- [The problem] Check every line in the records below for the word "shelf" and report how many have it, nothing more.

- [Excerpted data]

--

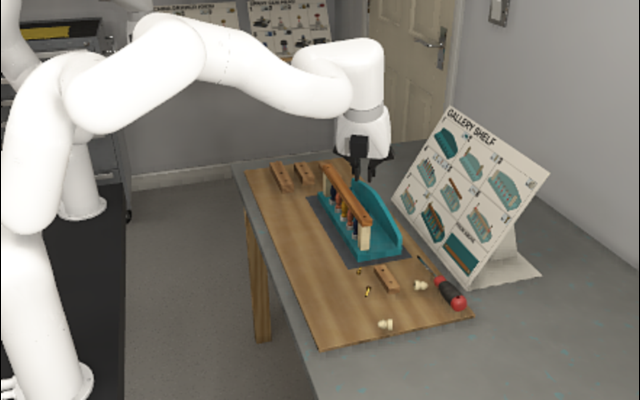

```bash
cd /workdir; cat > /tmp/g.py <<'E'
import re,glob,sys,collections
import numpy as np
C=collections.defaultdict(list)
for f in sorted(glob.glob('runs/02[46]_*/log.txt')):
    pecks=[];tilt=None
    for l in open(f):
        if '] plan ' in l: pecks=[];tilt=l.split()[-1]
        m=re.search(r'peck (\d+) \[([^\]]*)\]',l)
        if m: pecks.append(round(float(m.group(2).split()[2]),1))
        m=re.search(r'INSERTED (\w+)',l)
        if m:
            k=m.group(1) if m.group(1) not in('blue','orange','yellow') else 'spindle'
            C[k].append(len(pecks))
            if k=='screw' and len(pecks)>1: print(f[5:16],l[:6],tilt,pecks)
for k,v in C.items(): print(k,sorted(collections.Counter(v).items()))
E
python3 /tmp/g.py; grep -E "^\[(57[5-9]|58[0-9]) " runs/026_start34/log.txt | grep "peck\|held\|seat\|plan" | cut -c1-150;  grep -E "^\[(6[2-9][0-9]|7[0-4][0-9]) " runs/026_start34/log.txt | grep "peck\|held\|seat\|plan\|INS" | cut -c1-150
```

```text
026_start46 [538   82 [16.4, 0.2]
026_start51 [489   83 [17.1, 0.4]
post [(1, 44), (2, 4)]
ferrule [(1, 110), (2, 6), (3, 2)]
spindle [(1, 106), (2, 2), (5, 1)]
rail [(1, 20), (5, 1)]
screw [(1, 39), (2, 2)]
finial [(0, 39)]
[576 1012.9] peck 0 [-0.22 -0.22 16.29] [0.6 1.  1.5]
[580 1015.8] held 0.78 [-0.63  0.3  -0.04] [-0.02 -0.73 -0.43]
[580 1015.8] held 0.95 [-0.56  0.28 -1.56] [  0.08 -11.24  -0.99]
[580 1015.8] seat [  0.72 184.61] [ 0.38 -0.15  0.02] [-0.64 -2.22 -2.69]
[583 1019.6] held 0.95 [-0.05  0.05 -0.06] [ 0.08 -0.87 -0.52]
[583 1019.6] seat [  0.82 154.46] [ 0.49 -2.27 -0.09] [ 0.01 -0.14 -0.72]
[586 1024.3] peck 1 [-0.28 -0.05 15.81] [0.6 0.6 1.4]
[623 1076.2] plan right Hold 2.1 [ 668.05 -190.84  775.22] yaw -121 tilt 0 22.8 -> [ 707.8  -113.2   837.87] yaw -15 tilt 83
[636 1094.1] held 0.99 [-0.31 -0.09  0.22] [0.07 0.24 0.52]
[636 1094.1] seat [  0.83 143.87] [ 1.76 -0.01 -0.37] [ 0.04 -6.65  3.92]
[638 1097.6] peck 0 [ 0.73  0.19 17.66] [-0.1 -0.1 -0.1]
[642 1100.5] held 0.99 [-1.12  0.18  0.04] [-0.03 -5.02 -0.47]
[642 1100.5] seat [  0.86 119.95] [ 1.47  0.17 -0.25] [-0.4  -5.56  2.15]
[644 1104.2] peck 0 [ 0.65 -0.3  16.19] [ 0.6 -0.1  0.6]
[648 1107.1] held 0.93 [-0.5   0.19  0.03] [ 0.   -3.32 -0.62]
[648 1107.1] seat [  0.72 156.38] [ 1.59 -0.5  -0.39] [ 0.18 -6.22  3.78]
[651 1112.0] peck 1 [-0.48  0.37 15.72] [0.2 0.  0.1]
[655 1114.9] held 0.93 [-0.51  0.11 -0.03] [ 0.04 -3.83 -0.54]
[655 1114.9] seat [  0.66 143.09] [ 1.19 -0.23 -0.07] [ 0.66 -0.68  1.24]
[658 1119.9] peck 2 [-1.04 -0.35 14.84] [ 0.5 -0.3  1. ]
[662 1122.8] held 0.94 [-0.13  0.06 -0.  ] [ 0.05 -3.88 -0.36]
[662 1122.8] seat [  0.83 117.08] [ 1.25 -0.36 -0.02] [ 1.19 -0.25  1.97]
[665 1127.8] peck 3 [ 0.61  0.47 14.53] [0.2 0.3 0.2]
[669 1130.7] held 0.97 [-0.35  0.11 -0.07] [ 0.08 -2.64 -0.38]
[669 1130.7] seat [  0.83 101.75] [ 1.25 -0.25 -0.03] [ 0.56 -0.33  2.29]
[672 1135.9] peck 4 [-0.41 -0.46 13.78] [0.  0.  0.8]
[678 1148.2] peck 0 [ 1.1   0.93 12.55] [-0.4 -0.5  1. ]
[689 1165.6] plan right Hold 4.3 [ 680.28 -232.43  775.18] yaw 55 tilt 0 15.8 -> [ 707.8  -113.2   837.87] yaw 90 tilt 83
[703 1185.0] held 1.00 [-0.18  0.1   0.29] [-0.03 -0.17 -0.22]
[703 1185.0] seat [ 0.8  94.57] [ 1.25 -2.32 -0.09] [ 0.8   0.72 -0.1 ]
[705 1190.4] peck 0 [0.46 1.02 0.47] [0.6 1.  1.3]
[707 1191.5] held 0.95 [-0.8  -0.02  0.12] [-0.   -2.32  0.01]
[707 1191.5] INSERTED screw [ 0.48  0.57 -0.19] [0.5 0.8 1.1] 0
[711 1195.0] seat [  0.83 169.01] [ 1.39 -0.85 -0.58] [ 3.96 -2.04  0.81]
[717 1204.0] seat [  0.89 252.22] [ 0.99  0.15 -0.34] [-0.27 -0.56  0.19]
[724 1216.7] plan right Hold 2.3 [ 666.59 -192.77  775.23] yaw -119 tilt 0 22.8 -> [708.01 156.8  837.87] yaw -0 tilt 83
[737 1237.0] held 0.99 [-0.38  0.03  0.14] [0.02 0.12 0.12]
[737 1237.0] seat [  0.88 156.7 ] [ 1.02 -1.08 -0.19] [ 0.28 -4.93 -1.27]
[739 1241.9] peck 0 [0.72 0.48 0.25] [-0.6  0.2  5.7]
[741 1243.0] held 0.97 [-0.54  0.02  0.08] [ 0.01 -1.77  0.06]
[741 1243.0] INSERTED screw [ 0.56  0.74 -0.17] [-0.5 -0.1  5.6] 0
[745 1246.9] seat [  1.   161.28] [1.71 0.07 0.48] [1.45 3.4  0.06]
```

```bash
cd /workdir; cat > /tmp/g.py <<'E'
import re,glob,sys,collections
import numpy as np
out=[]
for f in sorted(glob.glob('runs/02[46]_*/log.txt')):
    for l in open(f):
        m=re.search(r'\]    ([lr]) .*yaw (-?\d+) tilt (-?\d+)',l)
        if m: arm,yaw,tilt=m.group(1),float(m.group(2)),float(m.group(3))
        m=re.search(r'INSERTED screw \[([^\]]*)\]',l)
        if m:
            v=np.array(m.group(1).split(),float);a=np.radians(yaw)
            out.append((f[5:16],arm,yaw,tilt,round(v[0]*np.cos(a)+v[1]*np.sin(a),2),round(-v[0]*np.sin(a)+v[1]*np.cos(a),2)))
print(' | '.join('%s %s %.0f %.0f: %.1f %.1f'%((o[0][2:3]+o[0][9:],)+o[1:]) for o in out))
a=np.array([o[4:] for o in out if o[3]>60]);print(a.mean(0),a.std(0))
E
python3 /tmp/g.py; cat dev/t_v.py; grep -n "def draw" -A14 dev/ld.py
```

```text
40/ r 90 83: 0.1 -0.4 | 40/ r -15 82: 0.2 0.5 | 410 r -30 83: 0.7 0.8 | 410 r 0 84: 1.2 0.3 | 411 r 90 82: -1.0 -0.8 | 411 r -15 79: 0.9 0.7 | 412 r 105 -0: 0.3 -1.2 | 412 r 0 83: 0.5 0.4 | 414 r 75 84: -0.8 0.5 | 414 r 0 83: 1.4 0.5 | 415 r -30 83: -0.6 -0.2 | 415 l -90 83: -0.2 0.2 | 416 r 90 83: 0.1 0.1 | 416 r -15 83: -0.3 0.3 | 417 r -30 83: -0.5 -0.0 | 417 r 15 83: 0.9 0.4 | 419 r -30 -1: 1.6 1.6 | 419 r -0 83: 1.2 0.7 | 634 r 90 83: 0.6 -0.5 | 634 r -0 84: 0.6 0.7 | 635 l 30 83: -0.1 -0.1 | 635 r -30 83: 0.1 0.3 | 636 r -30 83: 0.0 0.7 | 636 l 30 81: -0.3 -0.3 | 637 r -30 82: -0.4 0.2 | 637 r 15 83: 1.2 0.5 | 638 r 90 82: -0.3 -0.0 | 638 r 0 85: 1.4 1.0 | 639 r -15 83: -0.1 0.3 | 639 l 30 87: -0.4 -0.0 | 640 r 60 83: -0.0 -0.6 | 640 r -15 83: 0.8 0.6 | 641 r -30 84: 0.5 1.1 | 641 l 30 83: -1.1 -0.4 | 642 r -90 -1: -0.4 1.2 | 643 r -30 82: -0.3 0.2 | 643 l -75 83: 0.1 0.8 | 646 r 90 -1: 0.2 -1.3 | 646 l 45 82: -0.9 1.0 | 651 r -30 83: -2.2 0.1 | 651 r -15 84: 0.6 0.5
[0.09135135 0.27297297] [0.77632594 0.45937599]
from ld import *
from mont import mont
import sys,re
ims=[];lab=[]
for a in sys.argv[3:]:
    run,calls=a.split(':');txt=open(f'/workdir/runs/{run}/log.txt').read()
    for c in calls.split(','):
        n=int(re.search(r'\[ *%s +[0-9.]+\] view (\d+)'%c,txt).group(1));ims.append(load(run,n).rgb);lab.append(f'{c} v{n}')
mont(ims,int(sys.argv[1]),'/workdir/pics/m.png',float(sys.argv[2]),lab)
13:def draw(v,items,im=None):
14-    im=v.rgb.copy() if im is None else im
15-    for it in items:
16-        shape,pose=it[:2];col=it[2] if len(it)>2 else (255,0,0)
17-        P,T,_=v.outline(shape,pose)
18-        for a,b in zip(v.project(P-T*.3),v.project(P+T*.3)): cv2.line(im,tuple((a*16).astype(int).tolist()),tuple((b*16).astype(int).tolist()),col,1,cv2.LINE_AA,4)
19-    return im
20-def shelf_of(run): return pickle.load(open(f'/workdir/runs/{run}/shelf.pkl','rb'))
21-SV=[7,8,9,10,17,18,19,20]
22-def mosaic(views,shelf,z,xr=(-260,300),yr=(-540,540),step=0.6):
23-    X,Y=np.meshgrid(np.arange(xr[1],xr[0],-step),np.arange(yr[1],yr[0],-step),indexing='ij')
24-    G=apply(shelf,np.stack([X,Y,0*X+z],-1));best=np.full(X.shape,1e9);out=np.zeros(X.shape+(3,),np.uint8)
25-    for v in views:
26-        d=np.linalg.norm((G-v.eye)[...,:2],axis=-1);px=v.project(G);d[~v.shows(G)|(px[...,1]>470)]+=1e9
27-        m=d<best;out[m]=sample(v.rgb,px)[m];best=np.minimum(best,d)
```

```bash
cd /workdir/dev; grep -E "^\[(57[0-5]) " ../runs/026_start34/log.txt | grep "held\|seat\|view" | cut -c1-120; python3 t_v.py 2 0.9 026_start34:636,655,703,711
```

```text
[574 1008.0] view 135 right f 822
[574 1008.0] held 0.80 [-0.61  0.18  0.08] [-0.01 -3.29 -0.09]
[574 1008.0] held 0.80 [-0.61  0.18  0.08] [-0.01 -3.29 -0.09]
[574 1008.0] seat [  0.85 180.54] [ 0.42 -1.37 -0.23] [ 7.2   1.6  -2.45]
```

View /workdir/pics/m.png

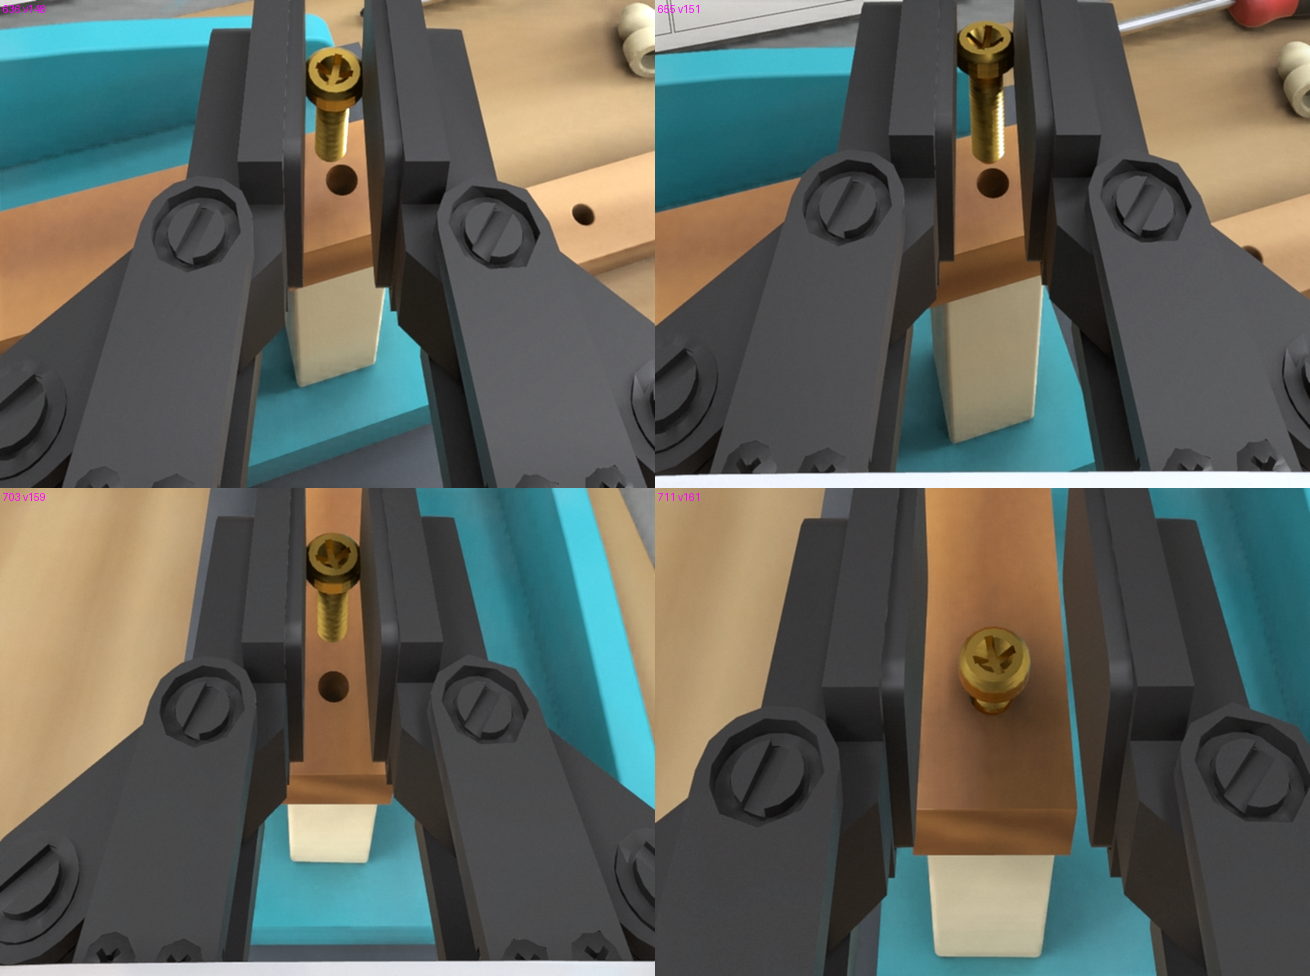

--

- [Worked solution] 3